Родители Ёны кивнули, соглашаясь, и внимательно посмотрели на дочь, которая снова была в очках.
– А почему не с нами?
– Что? – опешил Согён, а потом они с Чеби почувствовали неладное.
– Почему вы едите отдельно? Я вам не нравлюсь?
– Конечно нет. Мы всегда едим отдельно от наших клиентов, чтобы не мешать, – объяснила Чеби.
Ёна надула щеки и замотала головой.
– Неправда! Это потому что вам неприятно смотреть на мои глаза!
Из-под очков в форме сердечек по щекам покатились слезы.
– Ёна, все не так. Не нужно капризничать, – строго сказала мать девочки.
Официанты и посетители кафе стали бросать на них удивленные взгляды.
– Извините, она еще совсем ребенок. – Отец Ёны вытер пот со лба. – С самого рождения мы души в ней не чаяли, вот она и любит покапризничать. Ей скоро в школу, именно поэтому и решились на поездку. Подумали, что здесь она встретит новых людей и немного повзрослеет.
– Если это удобно, можете поесть с нами? – решительно спросила супруга мужчины.
Согён и Чеби переглянулись и одновременно кивнули.
Ёна вместе с отцом отошла, чтобы вымыть руки, и вскоре вернулась за столик. Она выглядела намного бодрее, сразу же почувствовала аппетитный запах блюд и перевела все свое внимание на еду.
– Ёна, слева от тебя рис, справа – суп с водорослями и морским ежом, – обратилась мать к девочке.
– Чуть выше левее стоит омлет, запеченные водоросли и тушеный тофу. Но он красный, так что, скорее всего, острый, – продолжил отец.
Мужчина взял в руки ложки и принялся доставать кости из рыбы.

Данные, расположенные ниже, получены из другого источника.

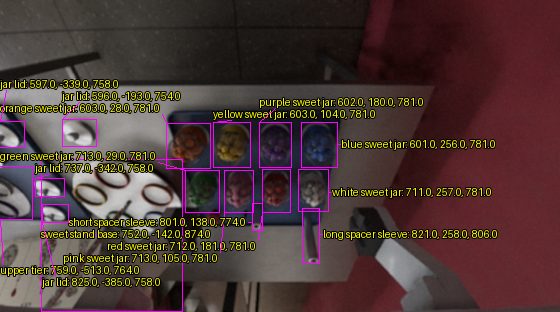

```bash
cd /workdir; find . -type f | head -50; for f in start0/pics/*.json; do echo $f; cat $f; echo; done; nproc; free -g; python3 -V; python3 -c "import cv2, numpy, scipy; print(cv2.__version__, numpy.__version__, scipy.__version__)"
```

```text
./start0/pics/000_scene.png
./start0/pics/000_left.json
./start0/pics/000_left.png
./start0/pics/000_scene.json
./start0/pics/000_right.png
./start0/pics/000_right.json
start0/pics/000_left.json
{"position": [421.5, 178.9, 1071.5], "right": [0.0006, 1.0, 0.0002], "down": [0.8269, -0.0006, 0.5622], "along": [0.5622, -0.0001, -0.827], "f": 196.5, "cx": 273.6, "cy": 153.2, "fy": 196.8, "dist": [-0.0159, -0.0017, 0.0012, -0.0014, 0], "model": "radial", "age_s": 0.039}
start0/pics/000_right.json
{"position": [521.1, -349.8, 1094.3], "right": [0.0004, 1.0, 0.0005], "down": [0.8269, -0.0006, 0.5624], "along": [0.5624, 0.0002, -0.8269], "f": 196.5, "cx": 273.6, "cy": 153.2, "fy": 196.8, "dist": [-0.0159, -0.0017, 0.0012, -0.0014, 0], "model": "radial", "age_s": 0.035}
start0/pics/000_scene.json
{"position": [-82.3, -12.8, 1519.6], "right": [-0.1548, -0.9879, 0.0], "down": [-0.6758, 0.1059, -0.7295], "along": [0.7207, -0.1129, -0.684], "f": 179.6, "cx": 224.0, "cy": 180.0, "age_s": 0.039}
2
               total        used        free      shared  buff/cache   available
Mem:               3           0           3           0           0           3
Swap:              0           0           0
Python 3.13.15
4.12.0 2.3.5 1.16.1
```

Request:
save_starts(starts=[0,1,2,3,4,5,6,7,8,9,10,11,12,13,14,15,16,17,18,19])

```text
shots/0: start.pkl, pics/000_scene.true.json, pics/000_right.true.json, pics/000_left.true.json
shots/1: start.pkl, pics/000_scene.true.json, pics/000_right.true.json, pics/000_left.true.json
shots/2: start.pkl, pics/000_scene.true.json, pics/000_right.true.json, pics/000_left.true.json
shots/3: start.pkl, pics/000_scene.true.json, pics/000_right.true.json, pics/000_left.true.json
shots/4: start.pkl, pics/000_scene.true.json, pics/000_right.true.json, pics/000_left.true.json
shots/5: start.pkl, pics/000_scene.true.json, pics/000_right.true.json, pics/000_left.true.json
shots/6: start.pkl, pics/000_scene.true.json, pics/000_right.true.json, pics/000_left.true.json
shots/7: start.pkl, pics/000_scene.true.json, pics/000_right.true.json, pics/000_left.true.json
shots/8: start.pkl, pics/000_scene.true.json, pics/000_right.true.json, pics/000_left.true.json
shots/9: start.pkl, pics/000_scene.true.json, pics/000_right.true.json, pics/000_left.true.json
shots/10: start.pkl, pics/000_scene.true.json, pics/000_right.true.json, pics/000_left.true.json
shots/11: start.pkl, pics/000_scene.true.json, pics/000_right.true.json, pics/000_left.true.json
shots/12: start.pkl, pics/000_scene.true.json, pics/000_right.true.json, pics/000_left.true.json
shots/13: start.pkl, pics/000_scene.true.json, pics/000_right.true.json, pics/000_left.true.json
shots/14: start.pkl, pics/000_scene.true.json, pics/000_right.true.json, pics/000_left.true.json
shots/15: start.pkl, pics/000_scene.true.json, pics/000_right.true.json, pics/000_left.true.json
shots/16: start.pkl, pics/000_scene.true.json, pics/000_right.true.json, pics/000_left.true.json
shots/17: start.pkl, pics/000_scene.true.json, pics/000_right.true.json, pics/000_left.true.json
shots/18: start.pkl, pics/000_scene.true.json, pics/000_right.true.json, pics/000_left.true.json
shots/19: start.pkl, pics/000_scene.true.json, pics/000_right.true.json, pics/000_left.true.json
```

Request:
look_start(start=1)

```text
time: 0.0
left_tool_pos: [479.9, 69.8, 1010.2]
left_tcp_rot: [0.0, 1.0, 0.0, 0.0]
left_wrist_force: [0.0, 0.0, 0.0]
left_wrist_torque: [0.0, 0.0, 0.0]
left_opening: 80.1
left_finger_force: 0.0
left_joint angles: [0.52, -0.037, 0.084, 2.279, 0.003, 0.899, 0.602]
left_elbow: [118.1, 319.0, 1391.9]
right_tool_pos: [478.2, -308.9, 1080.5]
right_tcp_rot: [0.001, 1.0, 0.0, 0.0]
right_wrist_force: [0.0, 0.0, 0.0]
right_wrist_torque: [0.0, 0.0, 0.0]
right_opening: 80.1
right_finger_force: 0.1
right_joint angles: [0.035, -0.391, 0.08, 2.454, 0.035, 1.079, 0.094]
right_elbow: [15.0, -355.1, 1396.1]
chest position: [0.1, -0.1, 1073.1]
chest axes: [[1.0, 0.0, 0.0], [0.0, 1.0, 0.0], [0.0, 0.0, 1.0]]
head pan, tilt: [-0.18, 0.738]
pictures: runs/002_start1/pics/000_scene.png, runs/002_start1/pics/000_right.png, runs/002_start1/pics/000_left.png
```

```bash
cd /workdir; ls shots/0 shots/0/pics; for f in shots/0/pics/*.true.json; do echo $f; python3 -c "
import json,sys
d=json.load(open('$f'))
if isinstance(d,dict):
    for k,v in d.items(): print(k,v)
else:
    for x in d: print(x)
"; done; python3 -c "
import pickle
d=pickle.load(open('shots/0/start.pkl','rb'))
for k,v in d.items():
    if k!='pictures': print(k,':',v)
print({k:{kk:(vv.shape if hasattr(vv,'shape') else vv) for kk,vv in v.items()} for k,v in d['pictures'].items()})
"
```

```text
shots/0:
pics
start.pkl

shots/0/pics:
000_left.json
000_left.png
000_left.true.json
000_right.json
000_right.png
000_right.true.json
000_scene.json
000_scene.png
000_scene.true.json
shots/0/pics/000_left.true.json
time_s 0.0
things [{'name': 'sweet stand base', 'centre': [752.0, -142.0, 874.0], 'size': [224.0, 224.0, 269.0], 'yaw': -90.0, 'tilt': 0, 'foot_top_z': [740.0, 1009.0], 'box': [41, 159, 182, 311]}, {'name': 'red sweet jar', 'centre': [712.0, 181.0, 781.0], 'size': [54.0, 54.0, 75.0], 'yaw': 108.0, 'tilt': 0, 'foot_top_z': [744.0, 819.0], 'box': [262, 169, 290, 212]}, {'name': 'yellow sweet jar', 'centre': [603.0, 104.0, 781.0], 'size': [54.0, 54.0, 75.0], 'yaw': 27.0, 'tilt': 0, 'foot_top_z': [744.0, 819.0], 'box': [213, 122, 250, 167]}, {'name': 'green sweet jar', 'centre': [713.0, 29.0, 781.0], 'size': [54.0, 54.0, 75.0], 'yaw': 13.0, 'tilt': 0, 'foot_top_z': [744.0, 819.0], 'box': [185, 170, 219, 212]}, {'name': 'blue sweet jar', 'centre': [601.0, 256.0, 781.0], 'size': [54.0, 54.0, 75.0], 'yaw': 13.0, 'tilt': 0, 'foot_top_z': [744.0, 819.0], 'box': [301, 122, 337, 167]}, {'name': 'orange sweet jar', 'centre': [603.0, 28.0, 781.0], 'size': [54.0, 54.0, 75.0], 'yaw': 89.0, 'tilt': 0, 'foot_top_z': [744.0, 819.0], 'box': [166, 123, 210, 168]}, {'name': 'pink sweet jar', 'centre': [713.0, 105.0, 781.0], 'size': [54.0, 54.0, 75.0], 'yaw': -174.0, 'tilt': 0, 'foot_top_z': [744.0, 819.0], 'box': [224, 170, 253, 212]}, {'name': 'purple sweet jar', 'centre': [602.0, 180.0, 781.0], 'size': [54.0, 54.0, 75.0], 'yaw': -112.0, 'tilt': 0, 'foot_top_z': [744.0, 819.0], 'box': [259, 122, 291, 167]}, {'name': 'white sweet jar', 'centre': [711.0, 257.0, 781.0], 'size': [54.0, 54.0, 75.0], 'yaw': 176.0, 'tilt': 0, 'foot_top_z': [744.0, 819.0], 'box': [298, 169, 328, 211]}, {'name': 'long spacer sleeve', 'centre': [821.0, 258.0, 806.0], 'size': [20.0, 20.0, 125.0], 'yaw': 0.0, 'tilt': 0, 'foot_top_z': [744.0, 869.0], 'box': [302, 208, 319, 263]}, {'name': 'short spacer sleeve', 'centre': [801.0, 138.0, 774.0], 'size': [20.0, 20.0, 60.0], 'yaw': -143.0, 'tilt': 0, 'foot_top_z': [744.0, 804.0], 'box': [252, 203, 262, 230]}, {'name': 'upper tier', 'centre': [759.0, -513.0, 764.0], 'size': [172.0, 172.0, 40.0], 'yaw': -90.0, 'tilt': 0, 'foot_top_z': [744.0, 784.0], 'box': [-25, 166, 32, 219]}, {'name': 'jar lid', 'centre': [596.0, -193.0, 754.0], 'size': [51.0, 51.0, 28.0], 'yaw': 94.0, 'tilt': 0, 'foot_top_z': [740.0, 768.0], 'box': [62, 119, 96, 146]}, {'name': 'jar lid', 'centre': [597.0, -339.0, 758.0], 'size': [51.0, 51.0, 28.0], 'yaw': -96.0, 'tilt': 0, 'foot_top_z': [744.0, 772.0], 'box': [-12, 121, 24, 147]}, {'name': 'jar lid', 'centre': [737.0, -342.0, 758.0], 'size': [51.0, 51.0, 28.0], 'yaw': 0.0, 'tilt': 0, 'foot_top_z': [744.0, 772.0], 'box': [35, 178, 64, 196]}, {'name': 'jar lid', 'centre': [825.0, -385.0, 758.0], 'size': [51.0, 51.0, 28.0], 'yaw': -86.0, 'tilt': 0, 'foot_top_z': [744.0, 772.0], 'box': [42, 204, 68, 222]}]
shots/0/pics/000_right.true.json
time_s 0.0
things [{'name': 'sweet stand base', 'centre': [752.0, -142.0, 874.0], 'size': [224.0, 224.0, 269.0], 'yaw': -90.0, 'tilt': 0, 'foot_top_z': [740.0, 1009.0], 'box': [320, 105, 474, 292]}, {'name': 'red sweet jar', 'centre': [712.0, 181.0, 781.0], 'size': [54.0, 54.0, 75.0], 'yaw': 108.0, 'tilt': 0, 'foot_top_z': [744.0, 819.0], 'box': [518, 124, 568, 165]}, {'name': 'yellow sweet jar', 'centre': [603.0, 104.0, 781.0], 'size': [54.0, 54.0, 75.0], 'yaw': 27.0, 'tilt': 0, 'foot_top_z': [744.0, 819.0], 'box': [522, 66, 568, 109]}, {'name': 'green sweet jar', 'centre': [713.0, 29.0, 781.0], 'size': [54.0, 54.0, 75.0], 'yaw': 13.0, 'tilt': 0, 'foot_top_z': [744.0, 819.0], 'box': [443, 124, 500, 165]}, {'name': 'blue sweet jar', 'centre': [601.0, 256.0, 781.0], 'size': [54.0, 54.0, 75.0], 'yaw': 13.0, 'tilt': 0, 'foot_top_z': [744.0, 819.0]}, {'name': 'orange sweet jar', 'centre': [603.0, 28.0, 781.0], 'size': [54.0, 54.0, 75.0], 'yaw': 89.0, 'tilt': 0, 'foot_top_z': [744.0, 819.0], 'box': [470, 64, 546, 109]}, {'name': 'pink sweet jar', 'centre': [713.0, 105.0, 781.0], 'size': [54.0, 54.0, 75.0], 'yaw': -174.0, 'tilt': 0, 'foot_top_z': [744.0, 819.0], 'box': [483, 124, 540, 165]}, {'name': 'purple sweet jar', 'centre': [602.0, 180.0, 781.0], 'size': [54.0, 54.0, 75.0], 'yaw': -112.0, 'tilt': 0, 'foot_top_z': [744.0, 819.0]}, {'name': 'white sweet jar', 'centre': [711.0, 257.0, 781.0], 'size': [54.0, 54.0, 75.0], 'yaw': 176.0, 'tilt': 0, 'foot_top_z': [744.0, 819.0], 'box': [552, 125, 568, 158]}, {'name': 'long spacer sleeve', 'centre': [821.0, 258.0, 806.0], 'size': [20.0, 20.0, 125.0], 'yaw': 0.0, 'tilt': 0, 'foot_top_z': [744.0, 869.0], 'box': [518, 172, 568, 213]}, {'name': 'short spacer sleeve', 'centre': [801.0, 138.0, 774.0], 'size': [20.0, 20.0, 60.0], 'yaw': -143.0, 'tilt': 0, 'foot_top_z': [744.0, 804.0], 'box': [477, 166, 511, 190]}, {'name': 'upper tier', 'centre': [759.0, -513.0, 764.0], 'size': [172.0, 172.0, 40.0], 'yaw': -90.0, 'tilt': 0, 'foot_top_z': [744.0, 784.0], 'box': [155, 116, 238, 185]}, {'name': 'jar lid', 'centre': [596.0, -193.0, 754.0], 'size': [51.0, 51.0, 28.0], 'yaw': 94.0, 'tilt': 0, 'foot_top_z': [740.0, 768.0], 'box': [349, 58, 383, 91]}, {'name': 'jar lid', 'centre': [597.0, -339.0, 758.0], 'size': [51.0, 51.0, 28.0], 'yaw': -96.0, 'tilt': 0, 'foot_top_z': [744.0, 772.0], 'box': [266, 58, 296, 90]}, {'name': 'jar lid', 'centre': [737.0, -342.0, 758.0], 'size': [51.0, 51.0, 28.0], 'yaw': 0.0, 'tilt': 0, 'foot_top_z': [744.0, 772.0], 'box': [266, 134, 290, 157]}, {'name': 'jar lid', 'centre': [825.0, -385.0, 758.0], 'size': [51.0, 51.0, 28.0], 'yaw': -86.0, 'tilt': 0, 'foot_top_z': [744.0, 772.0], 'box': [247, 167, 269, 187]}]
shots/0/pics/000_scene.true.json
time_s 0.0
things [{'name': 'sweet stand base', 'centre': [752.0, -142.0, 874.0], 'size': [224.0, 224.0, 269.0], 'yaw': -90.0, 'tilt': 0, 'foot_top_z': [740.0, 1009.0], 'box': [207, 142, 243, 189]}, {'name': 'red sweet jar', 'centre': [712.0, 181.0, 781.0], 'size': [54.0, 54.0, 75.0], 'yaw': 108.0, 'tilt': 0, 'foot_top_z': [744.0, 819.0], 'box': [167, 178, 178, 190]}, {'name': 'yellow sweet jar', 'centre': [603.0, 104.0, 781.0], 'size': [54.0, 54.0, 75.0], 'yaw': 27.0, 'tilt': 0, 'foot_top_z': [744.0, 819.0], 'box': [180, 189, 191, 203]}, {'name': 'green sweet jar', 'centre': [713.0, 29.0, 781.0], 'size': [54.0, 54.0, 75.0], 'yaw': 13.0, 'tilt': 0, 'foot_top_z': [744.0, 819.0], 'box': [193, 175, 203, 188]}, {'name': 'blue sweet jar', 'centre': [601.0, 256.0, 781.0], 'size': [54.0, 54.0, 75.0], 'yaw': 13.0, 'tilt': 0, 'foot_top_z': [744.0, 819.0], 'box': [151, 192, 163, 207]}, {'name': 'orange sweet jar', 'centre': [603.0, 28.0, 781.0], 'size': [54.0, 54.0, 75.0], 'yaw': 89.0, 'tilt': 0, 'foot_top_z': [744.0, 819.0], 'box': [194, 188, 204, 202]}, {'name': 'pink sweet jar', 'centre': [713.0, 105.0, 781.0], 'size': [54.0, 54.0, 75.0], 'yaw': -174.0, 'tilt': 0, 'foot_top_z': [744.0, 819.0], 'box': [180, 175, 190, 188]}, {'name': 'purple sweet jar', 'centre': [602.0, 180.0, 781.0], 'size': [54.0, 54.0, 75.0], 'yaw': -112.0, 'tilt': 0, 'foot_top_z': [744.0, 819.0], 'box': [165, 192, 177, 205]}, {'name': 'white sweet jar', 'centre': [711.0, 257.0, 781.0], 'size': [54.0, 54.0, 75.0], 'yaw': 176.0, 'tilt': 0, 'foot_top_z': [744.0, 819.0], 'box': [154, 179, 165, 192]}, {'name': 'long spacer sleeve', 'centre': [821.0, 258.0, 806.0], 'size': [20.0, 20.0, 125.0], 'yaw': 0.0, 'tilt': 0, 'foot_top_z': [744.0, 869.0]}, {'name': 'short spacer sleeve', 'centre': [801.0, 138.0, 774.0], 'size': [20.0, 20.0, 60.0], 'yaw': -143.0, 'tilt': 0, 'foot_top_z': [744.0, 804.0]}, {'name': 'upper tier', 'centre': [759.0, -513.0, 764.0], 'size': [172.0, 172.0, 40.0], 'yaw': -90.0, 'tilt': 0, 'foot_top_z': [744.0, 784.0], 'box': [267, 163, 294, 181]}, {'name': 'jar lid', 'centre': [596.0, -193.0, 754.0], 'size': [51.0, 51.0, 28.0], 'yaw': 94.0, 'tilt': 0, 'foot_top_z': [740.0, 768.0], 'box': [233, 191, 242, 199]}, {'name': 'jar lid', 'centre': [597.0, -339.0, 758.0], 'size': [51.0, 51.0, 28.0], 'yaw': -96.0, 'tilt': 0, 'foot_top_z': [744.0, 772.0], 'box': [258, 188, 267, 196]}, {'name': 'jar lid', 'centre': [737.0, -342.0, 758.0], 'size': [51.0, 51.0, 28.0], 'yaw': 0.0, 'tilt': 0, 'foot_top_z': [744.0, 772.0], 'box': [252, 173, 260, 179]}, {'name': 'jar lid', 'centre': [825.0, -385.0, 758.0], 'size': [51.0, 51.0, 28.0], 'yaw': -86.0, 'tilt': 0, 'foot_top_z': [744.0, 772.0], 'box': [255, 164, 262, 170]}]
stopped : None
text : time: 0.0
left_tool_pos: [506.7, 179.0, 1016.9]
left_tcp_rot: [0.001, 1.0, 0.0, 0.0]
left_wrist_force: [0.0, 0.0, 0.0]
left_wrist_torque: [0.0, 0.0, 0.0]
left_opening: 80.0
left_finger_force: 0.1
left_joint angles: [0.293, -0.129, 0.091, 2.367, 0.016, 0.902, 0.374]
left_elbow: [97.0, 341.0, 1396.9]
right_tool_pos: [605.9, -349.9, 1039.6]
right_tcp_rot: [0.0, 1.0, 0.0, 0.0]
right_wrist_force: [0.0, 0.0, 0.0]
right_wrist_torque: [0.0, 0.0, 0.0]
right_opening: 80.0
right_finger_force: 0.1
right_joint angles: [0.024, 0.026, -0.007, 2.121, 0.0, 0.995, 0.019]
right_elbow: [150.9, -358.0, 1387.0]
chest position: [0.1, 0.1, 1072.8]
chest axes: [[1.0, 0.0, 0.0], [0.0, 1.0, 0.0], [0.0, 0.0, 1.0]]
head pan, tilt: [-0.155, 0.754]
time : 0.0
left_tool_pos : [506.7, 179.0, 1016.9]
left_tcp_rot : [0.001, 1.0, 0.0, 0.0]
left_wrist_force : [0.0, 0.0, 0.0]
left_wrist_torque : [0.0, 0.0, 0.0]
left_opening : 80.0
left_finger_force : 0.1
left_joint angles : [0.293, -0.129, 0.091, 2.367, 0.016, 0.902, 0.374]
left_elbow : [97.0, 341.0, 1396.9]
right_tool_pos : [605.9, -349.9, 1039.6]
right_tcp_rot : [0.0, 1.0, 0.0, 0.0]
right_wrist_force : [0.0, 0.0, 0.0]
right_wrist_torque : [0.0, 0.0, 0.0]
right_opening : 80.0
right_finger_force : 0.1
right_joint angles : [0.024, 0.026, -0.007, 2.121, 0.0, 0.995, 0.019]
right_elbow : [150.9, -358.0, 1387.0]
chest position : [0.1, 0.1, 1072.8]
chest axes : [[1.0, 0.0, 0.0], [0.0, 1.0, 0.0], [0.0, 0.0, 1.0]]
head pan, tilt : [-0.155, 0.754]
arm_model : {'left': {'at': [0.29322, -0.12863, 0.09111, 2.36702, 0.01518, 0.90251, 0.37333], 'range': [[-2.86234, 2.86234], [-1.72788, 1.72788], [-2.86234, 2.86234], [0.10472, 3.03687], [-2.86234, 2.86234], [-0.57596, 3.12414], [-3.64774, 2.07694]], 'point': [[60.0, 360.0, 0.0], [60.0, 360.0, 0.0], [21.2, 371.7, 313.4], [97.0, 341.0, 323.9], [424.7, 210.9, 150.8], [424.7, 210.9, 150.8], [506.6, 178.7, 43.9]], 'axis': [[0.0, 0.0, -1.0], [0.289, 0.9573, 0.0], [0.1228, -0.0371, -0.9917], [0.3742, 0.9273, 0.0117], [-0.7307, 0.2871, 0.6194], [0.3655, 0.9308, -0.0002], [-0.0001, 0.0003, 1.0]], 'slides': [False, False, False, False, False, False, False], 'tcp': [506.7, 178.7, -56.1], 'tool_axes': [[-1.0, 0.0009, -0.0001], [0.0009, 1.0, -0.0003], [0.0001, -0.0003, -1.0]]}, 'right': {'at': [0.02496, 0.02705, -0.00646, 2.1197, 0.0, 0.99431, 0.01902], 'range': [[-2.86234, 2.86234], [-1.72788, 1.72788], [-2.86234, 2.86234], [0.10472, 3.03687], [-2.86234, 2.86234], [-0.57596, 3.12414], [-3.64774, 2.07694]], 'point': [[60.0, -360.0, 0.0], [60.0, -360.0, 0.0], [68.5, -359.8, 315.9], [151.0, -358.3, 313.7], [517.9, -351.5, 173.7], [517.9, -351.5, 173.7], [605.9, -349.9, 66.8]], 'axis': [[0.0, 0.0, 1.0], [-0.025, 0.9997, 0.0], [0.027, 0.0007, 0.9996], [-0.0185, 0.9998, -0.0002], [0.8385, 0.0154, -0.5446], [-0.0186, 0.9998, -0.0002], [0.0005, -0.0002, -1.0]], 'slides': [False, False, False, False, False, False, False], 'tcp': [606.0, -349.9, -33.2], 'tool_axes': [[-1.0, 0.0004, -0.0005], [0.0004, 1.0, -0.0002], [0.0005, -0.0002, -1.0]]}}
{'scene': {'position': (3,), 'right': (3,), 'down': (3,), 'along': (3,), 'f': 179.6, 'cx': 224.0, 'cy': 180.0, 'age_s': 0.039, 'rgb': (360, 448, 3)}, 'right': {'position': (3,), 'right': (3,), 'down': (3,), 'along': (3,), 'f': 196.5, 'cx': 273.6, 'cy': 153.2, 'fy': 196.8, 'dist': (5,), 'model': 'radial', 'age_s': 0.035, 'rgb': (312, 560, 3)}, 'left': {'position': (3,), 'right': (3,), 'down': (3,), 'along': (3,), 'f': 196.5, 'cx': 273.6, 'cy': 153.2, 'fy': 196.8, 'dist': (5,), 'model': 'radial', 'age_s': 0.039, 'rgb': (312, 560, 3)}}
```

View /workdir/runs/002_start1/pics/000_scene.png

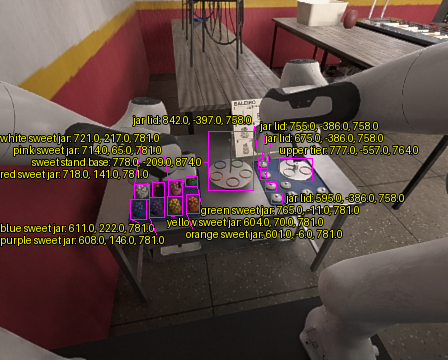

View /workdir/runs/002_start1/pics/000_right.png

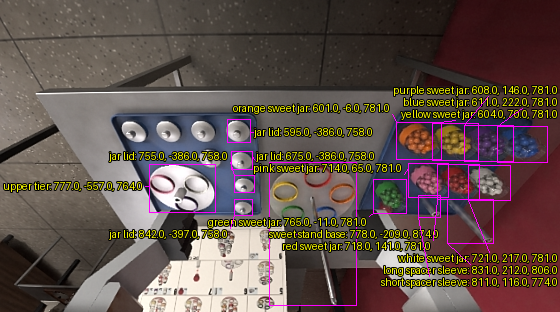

Девочка несколько раз кивнула, показывая, что все запомнила. Мать напомнила ей, что во время еды нельзя разговаривать. Согён и Чеби ели молча, будто продолжали выполнять важную работу. А вот мать девочки мало что попробовала – она без конца бросала взгляды в сторону сумки. Наконец женщина достала оттуда получившуюся фотографию и черную ручку. Согён и Чеби с интересом наблюдали за ней. Присмотревшись, они поняли, что в руках у женщины не ручка, а длинная игла, прикрепленная к черному пластиковому корпусу.
– Мама, ты уже сделала фотографии? – спросила Ёна, когда ее плошка с рисом опустела.
– Пока только одну. Рассказать, что на ней изображено?
Мать девочки осторожно прокалывала фотографию, обводя контур изображенных предметов. В какой-то момент она остановилась, сжала и разжала руку и слегка отвела в сторону, чтобы расслабить плечо. Видимо, от кропотливого занятия все затекало.
– Нет, ни в коем случае! – воскликнула девочка, яростно замотав головой.
Все взрослые рассмеялись.
Ёна с лицом, полным любопытства, взяла фотографию из рук матери и принялась аккуратно водить по ней пальцами, то и дело надувая щеки. Согён затаил дыхание и замер на месте.
– А! Это Халласан! – воскликнула Ёна.
– Правильный ответ! Этот вид открывался нам из машины. – Мать девочки улыбнулась.
Согён и Чеби, следуя примеру родителей, похлопали.
– Ничего себе! На вершине столько снега? Здорово! Мы же завтра будем подниматься на Халласан? – Ёна обвела пальцем снежную шапку.
– Конечно! Обязательно, – ответил ей отец.
Пока они ехали на конюшню, между членами семьи разгорелась ссора. Ёна хотела кататься одна, однако родители, считавшие занятие слишком опасным, активно пытались ее отговорить.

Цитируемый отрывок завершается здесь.